As a brewer, his focus is on flavor and he doesn’t want it ruined. He brings in Bubble Tech USA every two weeks to service his draft system.
“A lot of places, even some nicer places, don’t have that cleaning regimen in place,” Gerhart says. “You’re paying a premium for the beer and it could be a poor representation of what the brewer intended. The customer, the bartender and the brewer aren’t happy.”
Sometimes the two week-interval for cleaning isn’t enough.
“If we had a really wild beer on, we’ll clean [the lines] several times,” Gerhart says. “Certain flavors will stick [in the lines], like ginger or coffee. With the time it takes to make an ale, which is two or three weeks, or a lager, which can take about three months, the last thing you want to do is run it through dirty tap lines and ruin the flavor in that last step before the customer gets a beer.”
Gerhart says he has sampled his own beer at other establishments that sell it and could tell that the taste was being altered by dirty lines.
Ervin’s path to starting his own draft beer service went through several states.
After a very short stint at Youngstown State University after high school, he moved to Texas to pursue a career as a firefighter.

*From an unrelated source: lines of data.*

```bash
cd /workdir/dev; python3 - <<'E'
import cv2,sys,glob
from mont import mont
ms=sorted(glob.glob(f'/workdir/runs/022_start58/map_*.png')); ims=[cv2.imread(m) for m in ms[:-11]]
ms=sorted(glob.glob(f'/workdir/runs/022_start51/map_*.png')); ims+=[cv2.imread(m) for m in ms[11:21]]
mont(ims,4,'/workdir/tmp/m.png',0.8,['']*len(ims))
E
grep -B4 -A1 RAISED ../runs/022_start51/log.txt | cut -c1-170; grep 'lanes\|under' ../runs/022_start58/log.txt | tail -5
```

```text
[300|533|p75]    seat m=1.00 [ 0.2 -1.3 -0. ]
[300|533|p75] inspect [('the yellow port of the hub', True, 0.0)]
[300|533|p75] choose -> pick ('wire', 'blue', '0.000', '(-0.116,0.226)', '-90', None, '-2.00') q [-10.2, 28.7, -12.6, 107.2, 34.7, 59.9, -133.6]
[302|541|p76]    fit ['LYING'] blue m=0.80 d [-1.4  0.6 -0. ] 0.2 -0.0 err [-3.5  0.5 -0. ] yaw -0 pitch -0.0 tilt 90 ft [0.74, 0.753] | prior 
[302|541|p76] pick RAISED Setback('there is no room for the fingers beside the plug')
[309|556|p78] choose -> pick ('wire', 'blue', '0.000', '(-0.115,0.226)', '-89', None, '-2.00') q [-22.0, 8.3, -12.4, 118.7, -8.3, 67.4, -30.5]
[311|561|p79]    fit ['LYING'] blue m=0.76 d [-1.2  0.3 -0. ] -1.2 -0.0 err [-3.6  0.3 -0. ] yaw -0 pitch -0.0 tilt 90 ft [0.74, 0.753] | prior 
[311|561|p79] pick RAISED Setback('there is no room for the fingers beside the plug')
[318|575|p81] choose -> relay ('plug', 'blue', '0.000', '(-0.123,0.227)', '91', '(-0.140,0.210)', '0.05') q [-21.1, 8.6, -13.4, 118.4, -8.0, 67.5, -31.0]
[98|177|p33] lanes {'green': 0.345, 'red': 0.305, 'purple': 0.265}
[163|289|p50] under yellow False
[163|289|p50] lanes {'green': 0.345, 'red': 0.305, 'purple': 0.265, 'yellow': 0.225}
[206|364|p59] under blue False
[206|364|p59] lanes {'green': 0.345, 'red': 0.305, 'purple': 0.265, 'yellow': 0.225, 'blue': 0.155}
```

The first twist came when he instead took a job with Praxair, the industrial gasses supplier. Ervin’s experience with sales and safety regulations helped him to move up to manager of the Texas plant.
He transitioned into the soda and beer gas systems side of Praxair. One of his biggest projects with the company was designing and installing the beverage systems for AT&T Stadium, home of the Dallas Cowboys.
After several years, Ervin and his wife moved to Columbus to work in Praxair’s office there. Later, he took a job with Ratermann, managing that company’s beverage equipment lines.
While with Ratermann, he was involved with the installation of the Raleigh Beer Garden, a restaurant in that North Carolina city that holds the Guinness world record for most beers on tap, with 397.
Pictured at top: Michael Ervin, founder of Bubble Tech USA, stands with a line-cleaning machine behind the bar at Noble Creature Cask House. Ervin visits the Youngstown brewpub every two weeks to clean its system of taps.